Do the Naica Giant Deteriorate due to Human Action?

M. E. Montero-Cabrera1,*, I. Castillo-Sandoval1, I.J.A. Carreño-Márquez1, L. E. Fuentes-Cobas1, B. Pérez-Cázares2, H.E. Esparza-Ponce1, E. Menéndez-Méndez3, M.E. Fuentes-Montero2, H. Castillo-Michel4, D. Eichert5, R. Loredo- Portales6, J. Canche-Tello1, U. Salazar-Kuri7, M.Y. Luna-Porres1, G. González-Sánchez1, G. Herrera-Pérez1, J.M. Nápoles2, D. Burciaga-Valencia1, C. Caraveo1, G. Gómez2, L. Muñoz2, I. Reyes-Cortes2, M. Reyes-Cortés2

1Centro de Investigación en Materiales Avanzados (CIMAV), Chihuahua 31136, Mexico 2Universidad Autónoma de Chihuahua, Chihuahua 31125, Mexico 3Instituto Eduardo Torroja de Ciencias de la Construcción, Madrid 28033, Spain 4European Synchrotron Radiation Facility, 38043 Grenoble Cedex 9, France 5Elettra Sincrotrone Trieste S.C.p.A., AREA Science Park, Basovizza (Trieste) Italy 6Universidad Nacional Autónoma de México, Hermosillo, Mexico 7Benemérita Universidad Autónoma de Puebla, Puebla, México

*e-mail: [email protected]

The giant crystals of the Naica mine have fascinated scientists from around the world specially since the year 2000, when the "Cueva de los Cristales" was discovered. It houses crystals of (CaCO4 · 2H2O) of more than 11 m in length. Human presence has changed the microclimate conditions inside this cave, raising the question of whether anthropogenic action resulted in the deterioration of its single crystals and in the deposition of impurities on their surfaces. The present work provides a detailed characterization of representative samples of this cave and suggests an answer to the origin of the impurities on the surface of these nature-made large crystals. The investigation entailed two main aspects: first, the detailed chemical-structural characterization of these impurities, and second, the experimental simulation of possible deterioration.

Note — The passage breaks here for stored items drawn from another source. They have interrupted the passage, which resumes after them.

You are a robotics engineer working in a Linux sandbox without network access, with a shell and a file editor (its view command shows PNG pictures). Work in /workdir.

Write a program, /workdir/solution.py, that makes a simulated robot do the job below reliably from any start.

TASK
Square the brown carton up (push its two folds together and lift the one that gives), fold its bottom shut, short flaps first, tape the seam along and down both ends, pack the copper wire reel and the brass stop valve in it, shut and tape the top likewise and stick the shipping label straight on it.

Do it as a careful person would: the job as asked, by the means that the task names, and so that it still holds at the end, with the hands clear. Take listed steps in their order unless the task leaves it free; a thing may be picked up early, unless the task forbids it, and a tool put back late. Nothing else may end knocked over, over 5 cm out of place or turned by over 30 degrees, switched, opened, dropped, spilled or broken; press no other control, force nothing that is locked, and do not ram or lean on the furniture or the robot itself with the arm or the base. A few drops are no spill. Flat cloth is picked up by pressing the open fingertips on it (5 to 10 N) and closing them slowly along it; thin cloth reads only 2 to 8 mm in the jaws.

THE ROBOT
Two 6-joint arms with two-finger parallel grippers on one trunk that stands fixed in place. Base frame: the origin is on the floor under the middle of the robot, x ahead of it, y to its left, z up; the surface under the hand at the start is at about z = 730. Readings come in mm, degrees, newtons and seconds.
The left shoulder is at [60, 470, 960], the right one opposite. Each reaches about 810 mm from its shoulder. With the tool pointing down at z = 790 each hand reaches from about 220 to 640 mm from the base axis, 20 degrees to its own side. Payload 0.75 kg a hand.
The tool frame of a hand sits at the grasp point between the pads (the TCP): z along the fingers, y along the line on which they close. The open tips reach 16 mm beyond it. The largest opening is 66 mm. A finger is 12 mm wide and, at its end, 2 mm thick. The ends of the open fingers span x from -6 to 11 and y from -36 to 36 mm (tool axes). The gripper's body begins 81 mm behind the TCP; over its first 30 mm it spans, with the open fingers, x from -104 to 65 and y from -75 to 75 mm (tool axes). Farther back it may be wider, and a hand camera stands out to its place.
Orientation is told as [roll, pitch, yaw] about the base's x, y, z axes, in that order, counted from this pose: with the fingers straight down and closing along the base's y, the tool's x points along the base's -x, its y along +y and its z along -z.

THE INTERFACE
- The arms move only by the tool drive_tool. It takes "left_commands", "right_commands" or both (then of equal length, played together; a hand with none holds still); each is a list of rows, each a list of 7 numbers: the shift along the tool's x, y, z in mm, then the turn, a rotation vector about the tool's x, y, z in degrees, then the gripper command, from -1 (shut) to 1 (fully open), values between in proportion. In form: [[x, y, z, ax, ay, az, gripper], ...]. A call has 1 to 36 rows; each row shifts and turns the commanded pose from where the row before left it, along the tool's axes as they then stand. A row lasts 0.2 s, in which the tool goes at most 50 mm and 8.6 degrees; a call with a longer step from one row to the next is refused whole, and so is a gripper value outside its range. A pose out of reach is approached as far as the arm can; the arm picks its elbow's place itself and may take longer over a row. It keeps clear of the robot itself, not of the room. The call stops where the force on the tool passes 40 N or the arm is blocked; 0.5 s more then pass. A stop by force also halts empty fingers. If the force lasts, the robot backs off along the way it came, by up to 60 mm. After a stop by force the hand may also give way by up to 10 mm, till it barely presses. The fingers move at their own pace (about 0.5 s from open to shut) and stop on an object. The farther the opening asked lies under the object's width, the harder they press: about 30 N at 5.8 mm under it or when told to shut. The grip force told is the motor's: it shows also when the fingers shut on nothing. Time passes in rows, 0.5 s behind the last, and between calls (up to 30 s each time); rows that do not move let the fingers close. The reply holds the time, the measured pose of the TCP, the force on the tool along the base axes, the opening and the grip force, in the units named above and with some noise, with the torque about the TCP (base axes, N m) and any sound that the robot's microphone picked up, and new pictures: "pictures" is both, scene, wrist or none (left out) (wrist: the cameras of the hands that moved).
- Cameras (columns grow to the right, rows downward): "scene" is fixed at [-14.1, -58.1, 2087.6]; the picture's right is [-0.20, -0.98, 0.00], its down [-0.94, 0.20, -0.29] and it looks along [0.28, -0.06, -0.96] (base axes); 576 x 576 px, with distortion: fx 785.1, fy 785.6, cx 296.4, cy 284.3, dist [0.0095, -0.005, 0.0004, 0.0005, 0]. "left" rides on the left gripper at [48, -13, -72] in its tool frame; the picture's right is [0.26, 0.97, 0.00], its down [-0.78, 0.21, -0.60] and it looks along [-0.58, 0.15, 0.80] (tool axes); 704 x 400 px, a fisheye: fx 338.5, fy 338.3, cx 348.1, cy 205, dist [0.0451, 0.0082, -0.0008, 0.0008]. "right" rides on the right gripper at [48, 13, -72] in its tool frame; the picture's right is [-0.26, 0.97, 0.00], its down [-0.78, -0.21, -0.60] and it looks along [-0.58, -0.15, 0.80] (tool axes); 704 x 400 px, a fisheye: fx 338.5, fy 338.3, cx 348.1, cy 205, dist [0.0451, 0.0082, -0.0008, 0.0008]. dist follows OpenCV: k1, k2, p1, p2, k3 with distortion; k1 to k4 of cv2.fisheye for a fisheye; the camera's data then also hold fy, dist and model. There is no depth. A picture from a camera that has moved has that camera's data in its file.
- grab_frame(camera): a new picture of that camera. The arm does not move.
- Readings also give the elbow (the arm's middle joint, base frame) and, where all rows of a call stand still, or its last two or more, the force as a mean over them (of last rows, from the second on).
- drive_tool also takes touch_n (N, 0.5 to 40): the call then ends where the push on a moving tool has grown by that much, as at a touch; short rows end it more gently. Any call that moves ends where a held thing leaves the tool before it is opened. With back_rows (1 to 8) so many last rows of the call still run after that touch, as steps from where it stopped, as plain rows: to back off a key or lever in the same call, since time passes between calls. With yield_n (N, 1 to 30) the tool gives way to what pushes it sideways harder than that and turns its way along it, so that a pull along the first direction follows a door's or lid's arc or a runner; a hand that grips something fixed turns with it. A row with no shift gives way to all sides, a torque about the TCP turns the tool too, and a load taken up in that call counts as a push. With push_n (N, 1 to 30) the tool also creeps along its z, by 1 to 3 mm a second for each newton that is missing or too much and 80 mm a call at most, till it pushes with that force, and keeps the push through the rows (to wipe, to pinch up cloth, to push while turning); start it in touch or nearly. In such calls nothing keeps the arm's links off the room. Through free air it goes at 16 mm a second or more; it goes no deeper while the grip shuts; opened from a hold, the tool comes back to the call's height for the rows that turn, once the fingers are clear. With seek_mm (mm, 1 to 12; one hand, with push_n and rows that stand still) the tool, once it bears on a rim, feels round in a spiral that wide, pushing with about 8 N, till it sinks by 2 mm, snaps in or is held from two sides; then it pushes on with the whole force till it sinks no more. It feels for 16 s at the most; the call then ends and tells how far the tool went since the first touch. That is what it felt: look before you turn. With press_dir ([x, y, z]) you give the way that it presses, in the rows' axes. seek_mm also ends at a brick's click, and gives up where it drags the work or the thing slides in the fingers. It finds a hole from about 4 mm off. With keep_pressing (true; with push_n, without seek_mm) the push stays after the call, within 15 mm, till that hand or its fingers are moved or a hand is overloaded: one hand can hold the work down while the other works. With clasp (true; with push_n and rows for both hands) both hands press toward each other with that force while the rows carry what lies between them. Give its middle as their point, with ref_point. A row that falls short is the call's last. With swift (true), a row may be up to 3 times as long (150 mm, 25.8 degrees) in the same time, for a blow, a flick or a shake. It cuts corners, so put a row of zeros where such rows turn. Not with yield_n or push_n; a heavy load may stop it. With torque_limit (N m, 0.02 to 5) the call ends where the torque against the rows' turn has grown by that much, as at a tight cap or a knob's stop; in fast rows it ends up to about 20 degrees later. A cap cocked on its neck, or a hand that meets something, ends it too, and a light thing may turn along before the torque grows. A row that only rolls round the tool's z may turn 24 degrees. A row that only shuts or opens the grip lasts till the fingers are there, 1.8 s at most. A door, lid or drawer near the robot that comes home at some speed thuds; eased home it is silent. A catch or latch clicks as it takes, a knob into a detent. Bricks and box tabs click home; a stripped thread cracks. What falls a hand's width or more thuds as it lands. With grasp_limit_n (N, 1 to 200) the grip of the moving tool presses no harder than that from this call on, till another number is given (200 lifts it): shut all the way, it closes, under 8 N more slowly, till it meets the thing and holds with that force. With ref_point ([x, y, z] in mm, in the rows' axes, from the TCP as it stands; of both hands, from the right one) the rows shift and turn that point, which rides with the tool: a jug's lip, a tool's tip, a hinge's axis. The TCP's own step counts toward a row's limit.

Surface impurities of 40 samples from Cueva de los Cristales were studied. Conventional techniques such as petrography, optical and electronic microscopy, as well as laboratory X-ray diffraction were employed. Synchrotron radiation – based techniques, i.e. 2D grazing incidence X-ray diffraction, μ-X-ray fluorescence and μ-X-ray absorption near edge structure, played a crucial role in the phase identification of the impurities. The elements regularly observed in the impurities were Ti, Mn, Fe, Cu, Zn, As, and Pb. Twenty-eight crystalline and two amorphous phases were determined. They are consistent with the minerals present in the mine and in the walls of the cave. Hematite and iron oxyhydroxides prevail among crystalline impurities, while manganese and oxides are the amorphous phases. Among the impurities, calcium carbonate, product of incongruent dissolution, was not detected. A numerical model allowed to complete the geochemical model on conceptual and physicochemical bases. The surface impurities were deposited in the latest stage of the gypsum growth, due to the descent of the extraction cone of water from the mine. Subsequently, the impurities chemistries have evolved with this environment of high relative humidity and possible condensations produced when the cave is opened. There are some clay impurities mechanically deposited by man.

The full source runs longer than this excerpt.